1ère partie : Euthanasie et société

2ème partie : Dignité de la vie humaine

Un rapide survol des arguments présentés par M. Comte-Sponville, nous montre qu’il se situe à un tout autre niveau et que sa pensée profondément imprégnée par un certain libertarisme excessif du monde actuel ne considère pas l’homme en vérité, mais seulement son rapport au monde.

Premier argument :

Celui pour lequel il faut une loi, c’est l’idéal républicain. On ne peut pas accepter qu’une loi soit régulièrement et publiquement violée sans sanction. A chaque fois qu’un médecin, des dizaines de médecins aujourd’hui disent « j’ai pratiqué l’euthanasie, je pratique l’euthanasie, je vais continuer », aucun n’est sanctionné. C’est un mauvais coup contre la République, contre la démocratie, contre l’éducation de nos enfants. Il faut, soit sanctionner ces médecins, soit changer la loi. Je propose qu’on change la loi.

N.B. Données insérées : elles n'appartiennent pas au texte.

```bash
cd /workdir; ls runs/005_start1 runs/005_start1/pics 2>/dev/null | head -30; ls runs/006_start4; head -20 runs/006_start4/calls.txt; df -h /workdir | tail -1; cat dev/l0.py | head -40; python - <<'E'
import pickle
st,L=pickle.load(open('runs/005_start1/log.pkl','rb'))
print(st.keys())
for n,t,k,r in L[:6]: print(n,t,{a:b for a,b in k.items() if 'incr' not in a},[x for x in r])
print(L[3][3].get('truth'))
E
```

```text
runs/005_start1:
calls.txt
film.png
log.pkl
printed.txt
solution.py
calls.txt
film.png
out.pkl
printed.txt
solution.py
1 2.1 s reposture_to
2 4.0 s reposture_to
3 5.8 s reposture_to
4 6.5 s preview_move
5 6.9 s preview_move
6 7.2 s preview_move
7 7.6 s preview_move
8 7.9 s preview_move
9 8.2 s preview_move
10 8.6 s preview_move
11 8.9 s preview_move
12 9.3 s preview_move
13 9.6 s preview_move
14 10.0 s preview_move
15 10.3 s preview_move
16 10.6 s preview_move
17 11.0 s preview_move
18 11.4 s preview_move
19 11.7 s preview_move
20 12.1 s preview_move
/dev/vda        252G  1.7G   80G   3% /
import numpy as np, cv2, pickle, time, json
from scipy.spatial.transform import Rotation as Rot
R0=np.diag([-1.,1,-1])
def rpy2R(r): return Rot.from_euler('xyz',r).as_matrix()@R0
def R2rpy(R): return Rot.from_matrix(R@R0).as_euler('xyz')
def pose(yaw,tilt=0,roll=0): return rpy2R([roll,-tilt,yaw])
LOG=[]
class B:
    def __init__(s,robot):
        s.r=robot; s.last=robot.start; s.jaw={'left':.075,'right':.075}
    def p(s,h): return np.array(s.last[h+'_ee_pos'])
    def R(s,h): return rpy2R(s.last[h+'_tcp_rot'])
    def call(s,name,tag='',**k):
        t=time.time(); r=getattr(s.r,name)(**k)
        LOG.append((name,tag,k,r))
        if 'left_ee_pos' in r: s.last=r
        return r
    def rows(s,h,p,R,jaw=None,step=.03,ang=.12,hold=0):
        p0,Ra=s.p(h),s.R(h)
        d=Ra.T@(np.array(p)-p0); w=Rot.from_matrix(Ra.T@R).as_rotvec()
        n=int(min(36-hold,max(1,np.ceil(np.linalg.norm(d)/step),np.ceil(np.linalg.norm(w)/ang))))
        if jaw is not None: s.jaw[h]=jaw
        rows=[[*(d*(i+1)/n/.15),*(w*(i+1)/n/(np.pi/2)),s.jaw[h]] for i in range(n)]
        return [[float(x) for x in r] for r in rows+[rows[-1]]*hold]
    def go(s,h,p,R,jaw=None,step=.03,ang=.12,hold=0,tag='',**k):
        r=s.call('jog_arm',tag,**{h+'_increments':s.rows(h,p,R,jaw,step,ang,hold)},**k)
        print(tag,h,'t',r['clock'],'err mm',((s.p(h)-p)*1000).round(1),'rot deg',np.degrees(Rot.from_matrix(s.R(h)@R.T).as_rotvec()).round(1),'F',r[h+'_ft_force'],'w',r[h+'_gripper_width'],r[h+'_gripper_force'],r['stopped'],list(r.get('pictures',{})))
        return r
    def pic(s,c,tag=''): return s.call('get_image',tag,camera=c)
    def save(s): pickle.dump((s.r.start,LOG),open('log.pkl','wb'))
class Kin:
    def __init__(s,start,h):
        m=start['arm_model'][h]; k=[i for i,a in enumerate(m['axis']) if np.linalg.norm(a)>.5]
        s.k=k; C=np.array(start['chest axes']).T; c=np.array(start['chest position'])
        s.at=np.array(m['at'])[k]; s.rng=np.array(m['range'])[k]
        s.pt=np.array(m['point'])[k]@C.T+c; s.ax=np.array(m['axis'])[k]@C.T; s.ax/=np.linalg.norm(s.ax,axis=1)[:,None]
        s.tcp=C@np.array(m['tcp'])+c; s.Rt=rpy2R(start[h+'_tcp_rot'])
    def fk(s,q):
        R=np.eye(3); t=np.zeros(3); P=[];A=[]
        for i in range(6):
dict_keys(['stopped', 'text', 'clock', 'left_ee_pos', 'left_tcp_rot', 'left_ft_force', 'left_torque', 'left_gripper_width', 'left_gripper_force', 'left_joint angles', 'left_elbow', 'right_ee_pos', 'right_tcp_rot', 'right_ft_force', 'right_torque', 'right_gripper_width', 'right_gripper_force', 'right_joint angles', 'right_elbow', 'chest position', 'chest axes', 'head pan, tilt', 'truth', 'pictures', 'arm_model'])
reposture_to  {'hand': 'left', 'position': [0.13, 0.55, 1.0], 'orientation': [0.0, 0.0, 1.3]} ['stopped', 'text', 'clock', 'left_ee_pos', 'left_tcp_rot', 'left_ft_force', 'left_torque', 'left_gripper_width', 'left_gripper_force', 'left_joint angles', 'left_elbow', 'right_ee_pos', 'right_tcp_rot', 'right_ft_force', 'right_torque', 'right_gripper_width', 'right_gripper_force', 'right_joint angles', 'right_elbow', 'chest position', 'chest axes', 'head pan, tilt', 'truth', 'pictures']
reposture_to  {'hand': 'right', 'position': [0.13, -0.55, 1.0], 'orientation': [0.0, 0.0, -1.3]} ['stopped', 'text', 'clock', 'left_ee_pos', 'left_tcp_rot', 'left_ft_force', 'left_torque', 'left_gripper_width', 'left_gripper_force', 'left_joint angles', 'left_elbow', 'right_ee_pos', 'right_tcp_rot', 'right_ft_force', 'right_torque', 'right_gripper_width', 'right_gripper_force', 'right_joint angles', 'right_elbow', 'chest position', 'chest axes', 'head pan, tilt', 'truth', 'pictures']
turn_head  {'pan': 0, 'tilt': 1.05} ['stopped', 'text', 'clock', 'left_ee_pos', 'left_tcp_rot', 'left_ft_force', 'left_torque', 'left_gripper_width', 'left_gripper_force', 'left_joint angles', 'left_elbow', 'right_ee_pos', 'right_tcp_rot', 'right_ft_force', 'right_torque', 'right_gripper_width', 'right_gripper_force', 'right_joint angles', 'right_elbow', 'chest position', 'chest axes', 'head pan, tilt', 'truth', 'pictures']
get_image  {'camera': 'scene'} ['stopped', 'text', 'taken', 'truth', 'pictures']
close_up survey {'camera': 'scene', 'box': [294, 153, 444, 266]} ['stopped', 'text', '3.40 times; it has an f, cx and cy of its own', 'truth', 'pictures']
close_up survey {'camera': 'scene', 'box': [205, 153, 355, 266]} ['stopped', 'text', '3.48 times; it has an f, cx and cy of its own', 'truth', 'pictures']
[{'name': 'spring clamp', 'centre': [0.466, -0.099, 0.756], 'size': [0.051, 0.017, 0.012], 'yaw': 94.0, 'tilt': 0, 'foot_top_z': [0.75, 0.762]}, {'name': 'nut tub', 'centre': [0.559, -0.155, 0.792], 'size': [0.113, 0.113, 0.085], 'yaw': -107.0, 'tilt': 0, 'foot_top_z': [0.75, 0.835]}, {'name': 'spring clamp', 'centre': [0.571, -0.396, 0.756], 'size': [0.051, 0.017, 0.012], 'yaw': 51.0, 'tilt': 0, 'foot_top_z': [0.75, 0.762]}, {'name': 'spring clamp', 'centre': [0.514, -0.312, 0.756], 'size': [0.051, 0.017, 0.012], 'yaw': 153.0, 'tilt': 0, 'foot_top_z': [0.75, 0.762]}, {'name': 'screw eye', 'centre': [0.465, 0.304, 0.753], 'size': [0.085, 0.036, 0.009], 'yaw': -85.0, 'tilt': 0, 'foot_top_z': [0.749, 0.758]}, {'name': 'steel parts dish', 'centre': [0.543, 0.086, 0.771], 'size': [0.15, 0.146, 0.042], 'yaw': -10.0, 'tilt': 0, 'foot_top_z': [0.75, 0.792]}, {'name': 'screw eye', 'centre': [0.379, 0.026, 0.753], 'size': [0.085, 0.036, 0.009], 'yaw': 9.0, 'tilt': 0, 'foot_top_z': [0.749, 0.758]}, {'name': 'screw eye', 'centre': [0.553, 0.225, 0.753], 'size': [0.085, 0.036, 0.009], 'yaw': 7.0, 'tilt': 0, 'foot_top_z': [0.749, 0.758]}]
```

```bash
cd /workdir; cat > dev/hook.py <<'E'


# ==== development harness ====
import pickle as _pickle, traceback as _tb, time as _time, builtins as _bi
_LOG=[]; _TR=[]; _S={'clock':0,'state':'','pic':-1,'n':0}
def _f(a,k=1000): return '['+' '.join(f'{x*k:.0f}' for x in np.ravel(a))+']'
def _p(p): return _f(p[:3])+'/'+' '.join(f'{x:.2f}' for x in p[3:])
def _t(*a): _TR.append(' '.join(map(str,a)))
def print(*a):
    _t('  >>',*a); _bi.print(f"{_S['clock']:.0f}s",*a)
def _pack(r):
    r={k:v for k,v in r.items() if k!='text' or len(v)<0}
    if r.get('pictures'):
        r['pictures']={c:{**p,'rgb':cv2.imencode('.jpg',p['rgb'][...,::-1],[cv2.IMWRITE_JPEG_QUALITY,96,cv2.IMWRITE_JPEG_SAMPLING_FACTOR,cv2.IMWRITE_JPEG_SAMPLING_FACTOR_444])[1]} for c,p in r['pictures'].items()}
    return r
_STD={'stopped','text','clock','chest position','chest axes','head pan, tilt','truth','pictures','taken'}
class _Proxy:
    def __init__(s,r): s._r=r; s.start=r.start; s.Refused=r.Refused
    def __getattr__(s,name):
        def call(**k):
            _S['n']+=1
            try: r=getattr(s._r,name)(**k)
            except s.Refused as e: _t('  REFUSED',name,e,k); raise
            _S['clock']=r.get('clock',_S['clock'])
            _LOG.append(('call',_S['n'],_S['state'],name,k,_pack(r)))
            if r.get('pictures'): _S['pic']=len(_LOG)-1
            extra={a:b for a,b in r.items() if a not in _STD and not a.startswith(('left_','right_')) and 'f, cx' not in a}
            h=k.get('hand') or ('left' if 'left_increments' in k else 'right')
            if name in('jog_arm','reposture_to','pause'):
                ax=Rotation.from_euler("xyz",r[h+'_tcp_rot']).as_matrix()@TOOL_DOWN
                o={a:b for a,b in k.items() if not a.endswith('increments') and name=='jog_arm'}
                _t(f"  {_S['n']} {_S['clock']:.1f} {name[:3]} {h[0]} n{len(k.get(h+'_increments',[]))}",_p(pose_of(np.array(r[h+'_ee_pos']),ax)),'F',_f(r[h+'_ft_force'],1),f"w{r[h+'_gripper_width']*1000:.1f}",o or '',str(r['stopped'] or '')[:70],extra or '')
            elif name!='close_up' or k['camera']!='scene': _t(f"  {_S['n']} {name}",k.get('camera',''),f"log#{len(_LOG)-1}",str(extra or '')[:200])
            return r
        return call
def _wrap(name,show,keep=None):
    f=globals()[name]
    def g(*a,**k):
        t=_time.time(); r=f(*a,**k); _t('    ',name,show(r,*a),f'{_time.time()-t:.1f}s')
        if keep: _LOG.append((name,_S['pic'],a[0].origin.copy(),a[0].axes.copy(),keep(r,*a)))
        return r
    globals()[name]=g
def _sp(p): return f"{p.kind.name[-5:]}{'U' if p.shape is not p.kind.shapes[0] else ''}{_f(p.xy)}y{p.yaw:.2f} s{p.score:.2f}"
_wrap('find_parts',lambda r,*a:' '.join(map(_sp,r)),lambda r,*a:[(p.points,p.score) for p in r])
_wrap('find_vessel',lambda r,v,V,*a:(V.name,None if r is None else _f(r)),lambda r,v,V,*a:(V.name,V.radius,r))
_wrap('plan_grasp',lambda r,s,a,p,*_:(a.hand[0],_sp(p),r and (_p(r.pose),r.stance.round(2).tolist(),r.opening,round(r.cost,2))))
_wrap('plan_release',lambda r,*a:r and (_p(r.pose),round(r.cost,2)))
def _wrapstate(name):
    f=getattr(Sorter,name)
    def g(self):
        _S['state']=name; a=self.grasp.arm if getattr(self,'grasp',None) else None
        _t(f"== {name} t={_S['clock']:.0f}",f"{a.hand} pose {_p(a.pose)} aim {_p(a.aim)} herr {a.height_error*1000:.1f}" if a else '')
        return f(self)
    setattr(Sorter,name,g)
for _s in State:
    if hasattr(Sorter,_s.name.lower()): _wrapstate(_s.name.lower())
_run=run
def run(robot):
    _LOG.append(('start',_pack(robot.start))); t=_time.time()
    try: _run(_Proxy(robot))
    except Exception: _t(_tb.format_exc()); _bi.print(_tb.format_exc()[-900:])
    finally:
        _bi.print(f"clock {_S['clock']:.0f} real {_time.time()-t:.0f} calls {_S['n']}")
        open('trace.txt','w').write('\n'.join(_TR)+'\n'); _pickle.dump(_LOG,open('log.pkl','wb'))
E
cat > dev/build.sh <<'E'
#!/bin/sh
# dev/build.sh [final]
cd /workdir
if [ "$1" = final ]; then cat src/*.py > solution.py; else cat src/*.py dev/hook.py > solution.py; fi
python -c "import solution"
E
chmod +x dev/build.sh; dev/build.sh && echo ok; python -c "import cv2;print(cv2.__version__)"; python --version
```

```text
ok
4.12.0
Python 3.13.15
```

Donc la République repose sur le principe législatif suivant : commettre en nombre des actes illégaux jusqu’à ce qu’ils deviennent légaux ? Donc la république est un socle mouvant sur lequel rien de stable ne peut se fonder ? Voilà de quoi donner du grain à moudre pour les antirépublicains et vider de toute substance les fondements du droit.

Deuxième argument :

L’euthanasie existe de fait et elle est très loin d’être exceptionnelle. Je rappelle les chiffres donnés par le professeur François Lemaire qui dirige le service de réanimation de l’hôpital Henri Mondor : sur 50 % des décès dans les services de réanimation, 50 % relèvent de l’euthanasie passive, et 10 % du total relèvent de l’euthanasie active, à savoir d’injections avec intentionnalité de décès. C’est considérable, 10% ! Autrement dit, quand bien même l’euthanasie resterait une exception pour la très grande majorité des médecins, à l’échelle de la société ce n’est plus une exception. Dès lors, on ne peut plus accepter de laisser cette question dans le silence de la loi.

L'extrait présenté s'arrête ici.